A questão é que, mesmo que se faça um esforço tremendo para isso não acontecer, se torna impossível evitar. A entropia amorosa é real. E não mais que de repente você se vê colando POST-IT’s virtuais na sua pobre cabecinha masculina, tentando ser um normal “neandertal 2.0“.

A parceira por sua vez com sua capacidade de distorcer qualquer coisa que o ser “Cro-Magno” faça, acaba tornando a entropia amorosa algo de doer. Já não se consegue viver sem os POST-IT’s, você acaba virando um homem POST-IT e o incrível disso é que todo mundo percebe. Parece que estão comentando enquanto você passa na rua:

- Lá vai o homem POST-IT…
- Lá vem o “Cro-Magnon” desorganizado amorosamente.
- “neandertal 2.0″? Esse tá mais pra HOMEM DAS CAVERNAS.

Enquanto isso eu fico tentando me organizar pra poder chegar a meta de qualquer “neandertal 2.0″ que é satisfazer o motivo de viver de qualquer HOMEM POST-IT

… A sua mulher amada.

Teatro de uma vida só.

maio 30, 2008 por delimaquiet

Eu faço teatro desde os 12 anos de idade, levando em consideração meus já 27 anos de vida, podemos dizer que minha história se confunde com essa arte. Foi o teatro que me ensinou praticamente tudo na vida. Me ensinou a conversar, a encarar as pessoas, a mentir, a não me sentir inútil e a aprender a viver um sentimento.

Ok, sei que a primeira coisa que vem a cabeça das pessoas é “um certo receio”. “Será que ele está sendo verdadeiro?”, “É ele mesmo?” e por aí vai. Me acostumei com isso.

Aos 12 era um menino tímido, que morria de medo de falar em publico e olhar as pessoas, mas que uma paixão arrebatadora levou ao teatro. O nome dela, Lívia, menina mais velha e linda como toda primeira paixão é. A garota em questão fazia teatro e depois de muita motivação e um empurrão básico de Beto (amigo/vizinho), resolvi ir ao teatro e esperar Lívia sair do ensaio. Detalhe, com toda a minha ansiedade, acabei chegando antes de começar.

Fiquei ali sentado, aguardando o início do ensaio e o diretor do grupo olha pra mim e diz:

- E aí, vem ou vai ficar sentado?

Eu retruco:

- Vou ficar aqui mesmo!

Ele vem taxativo:

- Menino, ou você sobe no palco ou vai embora.

Dá pra imaginar meu desespero, fiquei entre a cruz e a espada.

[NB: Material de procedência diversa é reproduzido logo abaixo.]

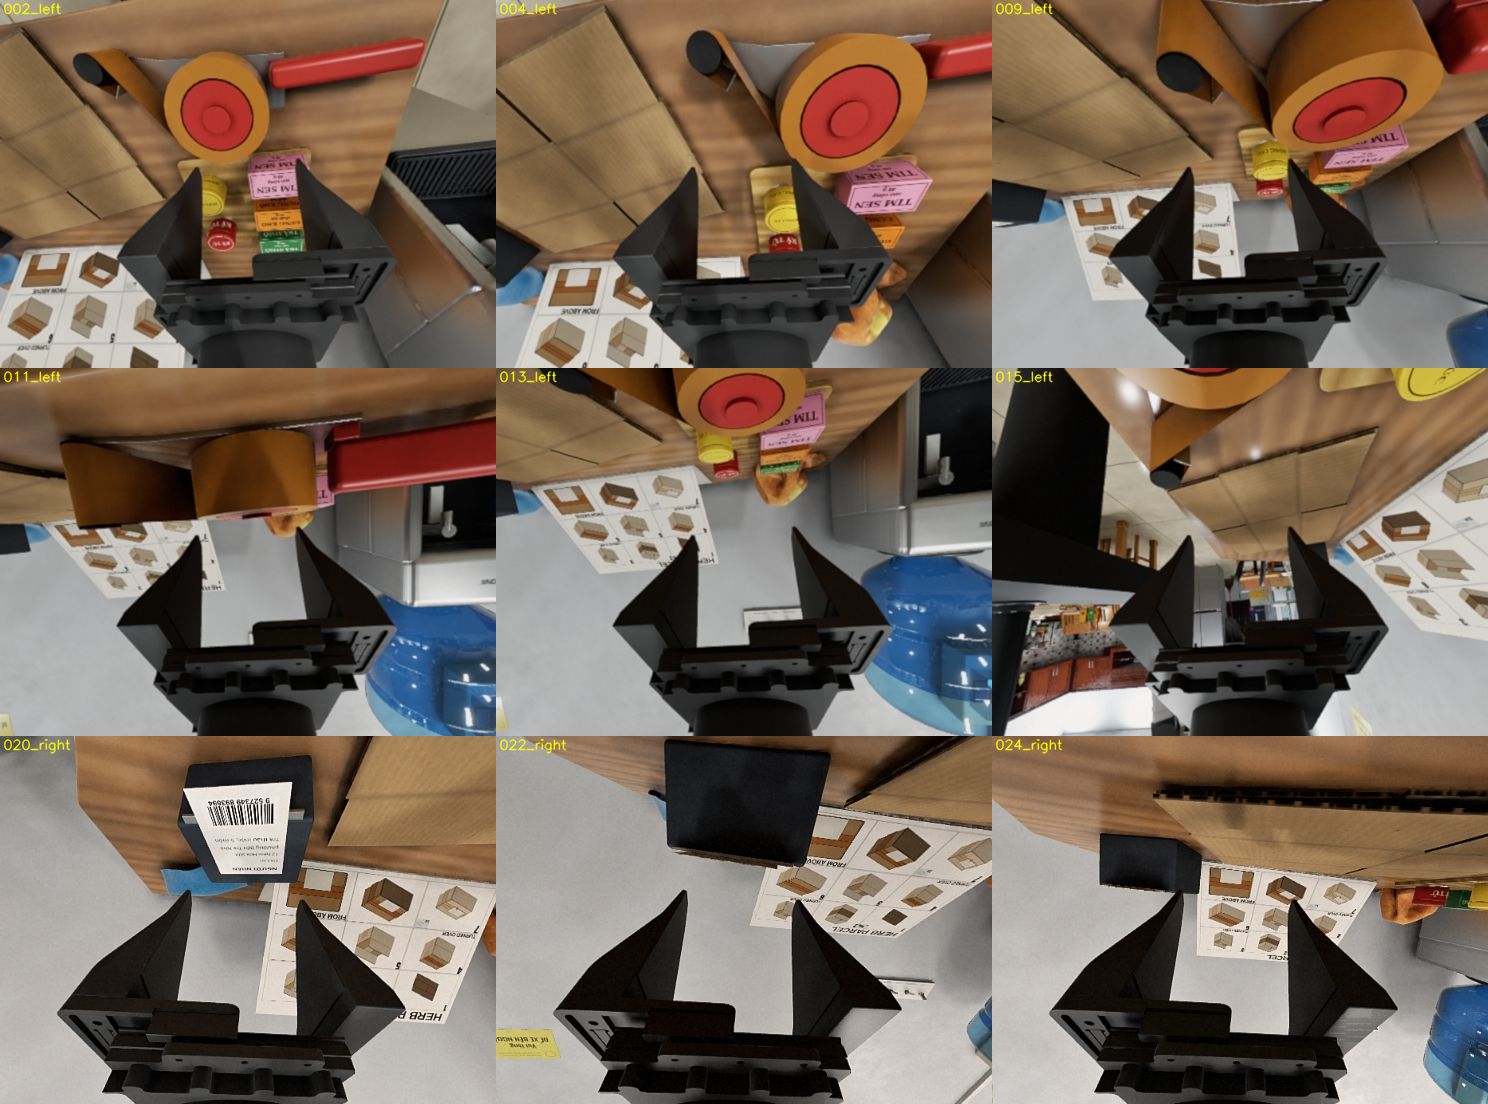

Se fosse embora iria parecer ridículo se ficasse teria que enfrentar meu medo de pessoas. Acabei subindo e participando do grupo. Nunca cheguei a beijar Lívia, descobri meses depois que ela tinha queda por mulheres, mas o que ficou foi outra paixão. Desde aquele dia que não parei de fazer teatro. Minha vida tem pitadas de Nelson Rodrigues, Tostoy, Federico Garcia Lorca, Millôr Fernandes, Stanislavski… Tudo motivado pelo teatro. Minha vida tem colheres cheias de música. Tem os pés no chão e a criatividade nas nuvens. Tudo devido ao teatro.

Tudo bem estou babando muito o teatro, mas esse espaço é meu mesmo… rs… Como diz uma quase amiga minha: – “Pelo menos aqui eu mando!”.